Szykowałam się w łazience. Napuszczałam wodę do wanny, a w tle leciała muzyka relaksacyjna. W powietrzu czuć było intensywny zapach płynu do kąpieli o zapachu truskawki.

Zmywałam tusz do rzęs, stojąc w samej bieliźnie. Nagle, poczułam dłonie na biodrach i język na szyi. Od razu wyrwałam się z objęć. Zobaczyłam uśmiechającego się od ucha do ucha Kou.
– Debilu! Jak ty tu...
– Teleportacja, kociaczku. –
Blondyn zaczął się do mnie zbliżać, oblizując kły. Gdy był wystarczająco blisko, uderzyłam go z całej siły pięścią w twarz, robiąc mu limo pod okiem.
– Dostanę to, czego chcę, a ty nie masz prawa mi odmawiać! – krzyknął Kou.
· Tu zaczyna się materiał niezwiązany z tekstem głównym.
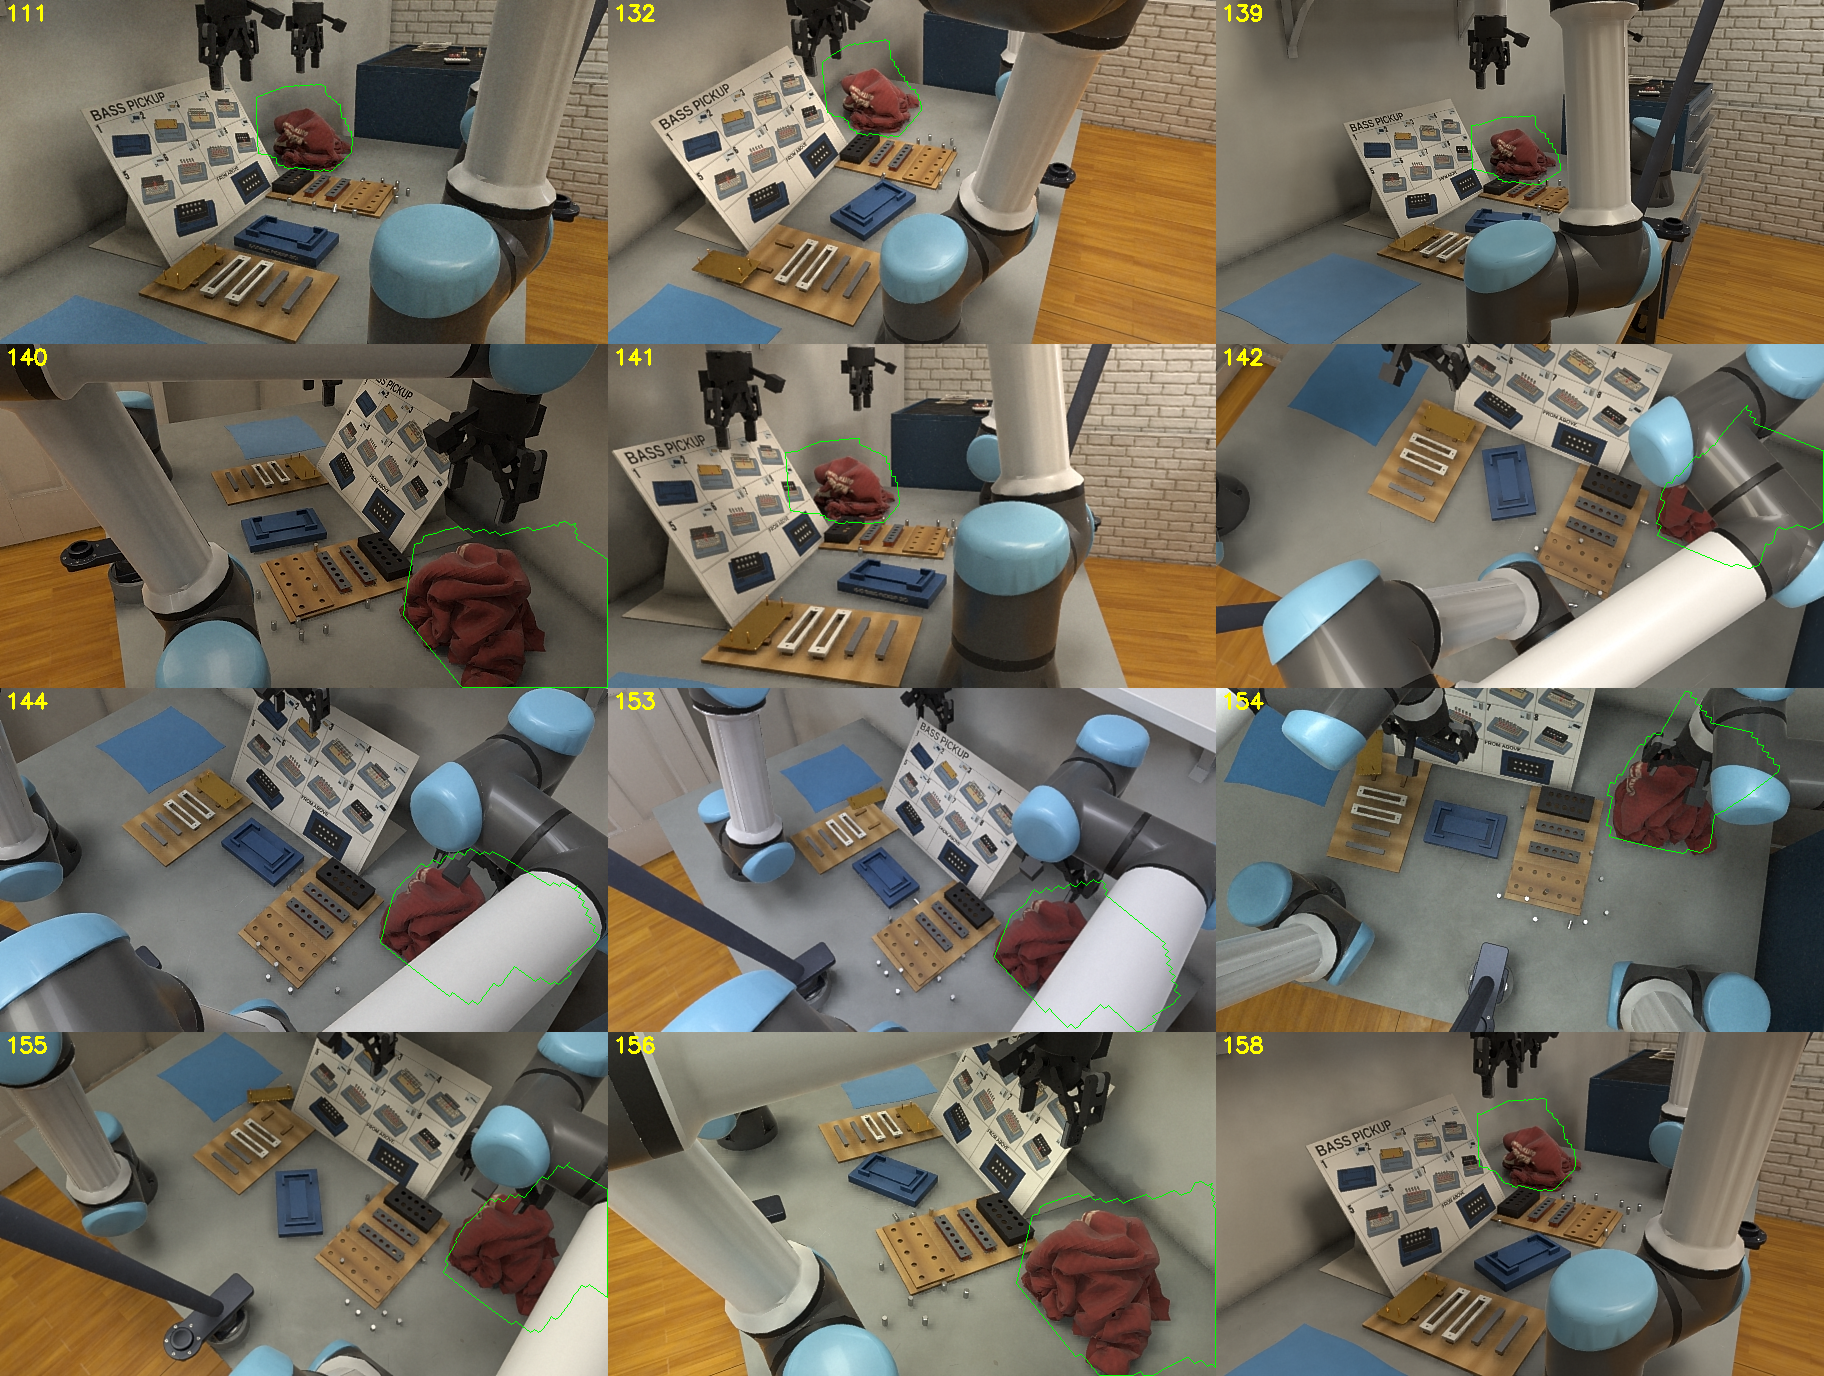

Wystraszyłam się go. Złapał mnie za nadgarstki, a nogi docisnął do ściany. Szarpałam się, ale nie miałam jak uciec. Już miał się wgryźć, ale ktoś go odciągnął i wrzucił do wanny. Tym kimś był Ruki.
– Nic ci nie zrobił? – spytał i podał mi szlafrok.
– Nie – odpowiedziałam.
– Są tutaj jeszcze inne łazienki. Yuma jest w ogrodzie, a Azusa tnie się w swoim pokoju. Przypilnuję Kou.
– Okej – mruknęłam i złapałam za klamkę.
– A może tak, małe dziękuję? – zapytał Ruki.
– Nikomu nie dziękuję, i nikogo nie przepraszam. Przyjdę później, żebyś opatrzył moje rany. –
Wyszłam z pomieszczenia i pokierowałam się do innej łazienki.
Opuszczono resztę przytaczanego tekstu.